FREDsense Technologies lands coveted spot at Silicon Valley startup accelerator
A startup in Calgary is making waves—by testing waves.
FREDsense Technologies is a new Alberta-based business that engineers organisms to test water quality. The founders came up with a “bio-sensor” technology to engineer bacteria and put them in containers, much like USB sticks, which can be submerged into water to test for a wide variety of contaminants.
This technology will be useful for the oil and gas industry, as well as the agriculture industry. Its founders are all students or recent alumni of the University of Calgary.
Because this new technology has the potential to have a big impact, FREDsense was one of seven startups selected from a pool of 400 applicants from around the world to participate in an accelerator program for new businesses in Mountain View, California.
Co-founders David Lloyd, Chief Operating Officer, and Emily Hicks, CEO, are at Singularity University, which runs this program specifically for startups coming up with disruptive technology to solve big world problems.
“It’s pretty fantastic. I’m still realizing that we’re here, this is happening, right in the heart of Silicon Valley,” Lloyd said.
“We’re suffering from huge impostor syndrome. Looking around seeing the talent and huge ideas in other teams is unreal. We’re also the only Canadians here, and Emily is the only woman here.”
Lloyd and Hicks participated in ATB’s Alberta BoostR program, a rewards-based crowdfunding platform, to help raise some money for their startup. After they did this, they realized they needed to accelerate even more. That’s where the program they’re now participating in came in.

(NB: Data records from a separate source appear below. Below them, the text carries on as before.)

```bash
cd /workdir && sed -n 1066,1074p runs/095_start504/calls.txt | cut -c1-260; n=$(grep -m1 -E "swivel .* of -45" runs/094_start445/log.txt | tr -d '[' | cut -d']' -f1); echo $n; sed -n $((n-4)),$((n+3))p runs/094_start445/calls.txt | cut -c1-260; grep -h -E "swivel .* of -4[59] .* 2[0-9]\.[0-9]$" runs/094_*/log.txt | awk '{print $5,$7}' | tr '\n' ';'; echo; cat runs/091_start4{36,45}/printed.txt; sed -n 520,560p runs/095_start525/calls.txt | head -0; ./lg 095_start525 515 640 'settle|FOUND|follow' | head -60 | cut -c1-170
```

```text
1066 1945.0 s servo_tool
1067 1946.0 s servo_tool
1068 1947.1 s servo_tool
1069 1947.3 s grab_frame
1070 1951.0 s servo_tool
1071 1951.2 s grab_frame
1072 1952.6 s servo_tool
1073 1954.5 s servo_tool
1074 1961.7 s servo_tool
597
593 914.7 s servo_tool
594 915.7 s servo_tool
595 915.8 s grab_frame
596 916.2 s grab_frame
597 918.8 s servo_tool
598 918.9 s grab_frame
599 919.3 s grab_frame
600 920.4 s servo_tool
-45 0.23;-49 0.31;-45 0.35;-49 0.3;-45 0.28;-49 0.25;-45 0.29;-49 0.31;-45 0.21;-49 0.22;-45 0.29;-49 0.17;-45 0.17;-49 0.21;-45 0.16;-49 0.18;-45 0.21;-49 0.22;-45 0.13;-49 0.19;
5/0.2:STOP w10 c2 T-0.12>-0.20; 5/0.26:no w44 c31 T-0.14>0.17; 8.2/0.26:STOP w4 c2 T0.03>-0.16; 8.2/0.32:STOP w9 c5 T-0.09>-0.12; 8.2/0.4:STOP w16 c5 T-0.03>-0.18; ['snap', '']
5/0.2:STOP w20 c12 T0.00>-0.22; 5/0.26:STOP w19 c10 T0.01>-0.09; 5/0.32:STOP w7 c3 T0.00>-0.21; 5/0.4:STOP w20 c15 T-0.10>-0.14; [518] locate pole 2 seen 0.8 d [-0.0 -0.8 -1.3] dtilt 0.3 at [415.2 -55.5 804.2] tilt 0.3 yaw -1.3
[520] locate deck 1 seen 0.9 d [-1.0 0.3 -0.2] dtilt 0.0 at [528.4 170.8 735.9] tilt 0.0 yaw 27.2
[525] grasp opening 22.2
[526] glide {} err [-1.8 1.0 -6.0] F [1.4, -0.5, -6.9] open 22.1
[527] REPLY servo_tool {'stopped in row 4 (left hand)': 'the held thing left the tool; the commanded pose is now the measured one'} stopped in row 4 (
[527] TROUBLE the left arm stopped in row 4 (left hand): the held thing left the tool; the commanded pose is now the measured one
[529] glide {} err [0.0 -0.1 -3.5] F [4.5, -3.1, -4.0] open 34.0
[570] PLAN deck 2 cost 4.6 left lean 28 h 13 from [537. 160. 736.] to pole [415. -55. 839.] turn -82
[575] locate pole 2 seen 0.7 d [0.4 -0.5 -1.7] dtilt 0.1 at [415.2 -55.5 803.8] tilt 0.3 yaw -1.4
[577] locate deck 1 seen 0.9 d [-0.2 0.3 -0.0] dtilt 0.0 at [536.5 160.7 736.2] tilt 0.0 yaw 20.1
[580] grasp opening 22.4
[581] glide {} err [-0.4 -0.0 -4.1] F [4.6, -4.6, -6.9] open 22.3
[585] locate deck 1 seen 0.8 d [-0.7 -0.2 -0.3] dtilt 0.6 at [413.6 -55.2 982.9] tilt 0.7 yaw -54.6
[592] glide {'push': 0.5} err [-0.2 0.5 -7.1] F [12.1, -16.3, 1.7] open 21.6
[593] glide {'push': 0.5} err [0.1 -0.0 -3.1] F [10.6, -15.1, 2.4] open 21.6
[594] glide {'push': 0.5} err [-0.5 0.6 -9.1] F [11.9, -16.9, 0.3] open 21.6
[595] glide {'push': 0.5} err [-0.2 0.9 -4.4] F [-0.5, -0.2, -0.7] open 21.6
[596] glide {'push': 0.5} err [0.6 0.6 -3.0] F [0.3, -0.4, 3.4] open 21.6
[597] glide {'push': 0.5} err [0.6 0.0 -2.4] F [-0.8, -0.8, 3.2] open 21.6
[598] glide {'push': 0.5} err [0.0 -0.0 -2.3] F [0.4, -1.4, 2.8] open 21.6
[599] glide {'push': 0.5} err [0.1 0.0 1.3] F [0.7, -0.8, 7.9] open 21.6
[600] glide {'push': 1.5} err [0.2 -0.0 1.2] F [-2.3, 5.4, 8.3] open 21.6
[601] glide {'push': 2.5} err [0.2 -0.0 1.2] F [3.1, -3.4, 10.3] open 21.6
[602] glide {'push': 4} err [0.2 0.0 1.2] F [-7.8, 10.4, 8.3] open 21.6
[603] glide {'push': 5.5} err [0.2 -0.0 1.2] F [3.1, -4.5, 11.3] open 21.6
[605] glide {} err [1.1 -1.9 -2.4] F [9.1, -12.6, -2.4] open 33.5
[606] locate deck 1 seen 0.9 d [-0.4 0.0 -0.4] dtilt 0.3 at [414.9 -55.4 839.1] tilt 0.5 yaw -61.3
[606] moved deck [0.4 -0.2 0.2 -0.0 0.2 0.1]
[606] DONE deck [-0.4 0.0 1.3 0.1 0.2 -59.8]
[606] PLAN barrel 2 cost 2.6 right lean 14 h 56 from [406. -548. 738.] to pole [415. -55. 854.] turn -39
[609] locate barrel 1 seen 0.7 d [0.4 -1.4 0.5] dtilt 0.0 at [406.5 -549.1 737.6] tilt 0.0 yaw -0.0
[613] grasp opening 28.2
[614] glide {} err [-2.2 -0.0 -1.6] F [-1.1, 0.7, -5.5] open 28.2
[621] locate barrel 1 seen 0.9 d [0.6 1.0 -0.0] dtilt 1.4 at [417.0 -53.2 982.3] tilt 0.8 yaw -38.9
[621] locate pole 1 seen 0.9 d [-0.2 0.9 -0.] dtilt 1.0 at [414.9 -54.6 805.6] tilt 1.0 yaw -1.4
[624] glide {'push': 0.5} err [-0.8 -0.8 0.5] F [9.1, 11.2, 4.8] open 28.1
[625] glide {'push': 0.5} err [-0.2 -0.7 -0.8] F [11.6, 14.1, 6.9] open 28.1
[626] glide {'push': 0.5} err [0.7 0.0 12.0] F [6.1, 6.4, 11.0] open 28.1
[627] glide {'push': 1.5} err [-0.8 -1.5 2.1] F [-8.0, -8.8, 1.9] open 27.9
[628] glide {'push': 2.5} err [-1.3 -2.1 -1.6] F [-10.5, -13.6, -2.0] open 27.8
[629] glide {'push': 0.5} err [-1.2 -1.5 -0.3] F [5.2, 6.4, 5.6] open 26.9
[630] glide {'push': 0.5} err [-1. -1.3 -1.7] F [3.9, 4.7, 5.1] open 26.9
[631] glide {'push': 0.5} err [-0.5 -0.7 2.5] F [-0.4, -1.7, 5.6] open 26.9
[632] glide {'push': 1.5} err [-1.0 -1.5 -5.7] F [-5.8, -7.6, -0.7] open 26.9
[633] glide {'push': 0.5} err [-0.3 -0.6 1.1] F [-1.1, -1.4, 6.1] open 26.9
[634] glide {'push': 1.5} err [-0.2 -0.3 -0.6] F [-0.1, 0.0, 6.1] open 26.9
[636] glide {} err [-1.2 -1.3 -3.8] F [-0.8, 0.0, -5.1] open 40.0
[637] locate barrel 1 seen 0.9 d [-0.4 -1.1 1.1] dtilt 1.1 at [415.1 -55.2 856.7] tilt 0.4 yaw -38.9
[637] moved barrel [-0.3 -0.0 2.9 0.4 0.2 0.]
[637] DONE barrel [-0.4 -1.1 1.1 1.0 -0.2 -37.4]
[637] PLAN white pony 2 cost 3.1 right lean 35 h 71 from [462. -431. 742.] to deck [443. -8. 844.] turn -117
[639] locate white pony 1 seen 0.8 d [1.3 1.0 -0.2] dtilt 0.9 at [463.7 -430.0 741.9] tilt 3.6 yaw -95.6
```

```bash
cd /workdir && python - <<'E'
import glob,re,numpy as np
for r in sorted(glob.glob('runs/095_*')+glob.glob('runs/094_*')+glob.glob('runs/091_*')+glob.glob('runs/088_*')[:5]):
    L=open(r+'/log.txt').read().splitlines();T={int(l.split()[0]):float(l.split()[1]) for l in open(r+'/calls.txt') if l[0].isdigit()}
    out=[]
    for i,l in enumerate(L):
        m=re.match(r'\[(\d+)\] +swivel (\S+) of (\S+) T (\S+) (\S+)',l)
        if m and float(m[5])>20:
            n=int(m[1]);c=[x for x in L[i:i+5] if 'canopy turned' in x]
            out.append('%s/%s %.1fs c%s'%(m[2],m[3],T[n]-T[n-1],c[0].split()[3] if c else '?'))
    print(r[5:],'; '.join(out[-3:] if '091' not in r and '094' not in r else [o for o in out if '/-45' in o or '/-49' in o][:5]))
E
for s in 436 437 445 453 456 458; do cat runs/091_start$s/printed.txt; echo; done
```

“It’s a 10 week experience, you get $100,000 for your company, and every week we’re learning rapidly how to run our business better. We’re being introduced to potential customers and investors. It’s been an awesome experience,” Lloyd said.
Alberta BoostR was important for Lloyd and Hicks because they needed a way to fund prototypes of their product. They needed to show potential customers and investors that their technology really works, and Alberta BoostR helped to provide them with some funding to do that.
“When I heard about Alberta BoostR, I thought it was an incredibly cool way we could have impact and get people involved in what we’re doing at the same time. We decided to give it a go, even though in some ways, we’re really not the ideal fit when it came to rewards-based crowd funding,” Lloyd said.
“It’s one of the big reasons we’re here today in California and having this opportunity.”
Since Alberta BoostR is a rewards-based crowdfunding initiative, Lloyd and Hicks had to come up with, well, rewards. They ended up giving out water bottles, Lloyd said, since it fit the theme of “testing what’s in your water.” They also gave out t-shirts and hoodies. Finally, they gave away experiences. First, the put on a biology art day, where kids painted pictures with bacteria that glowed in the dark. Then they hosted a “be a synthetic biologist for a day” experience.
Once they’re back in Alberta, Lloyd and Hicks plan to really get the business up and running by getting their products to market.
“And we want to do that in Alberta. We believe in the province and the people and the amazing talents we have, and that we can make an impact from there on the rest of the world,” Lloyd said.
The company’s first product, FRED (Field-Ready Electrochemical Detector), uses a genetically modified bacteria to detect multiple water-borne contaminants in two simple steps. A cartridge holding the ‘sensing’ bacteria and chemicals needed to run the test is placed in a detector with the water being tested. After one to two minutes the detector sends the results via Wi-Fi, 3G, or USB connection, to your device.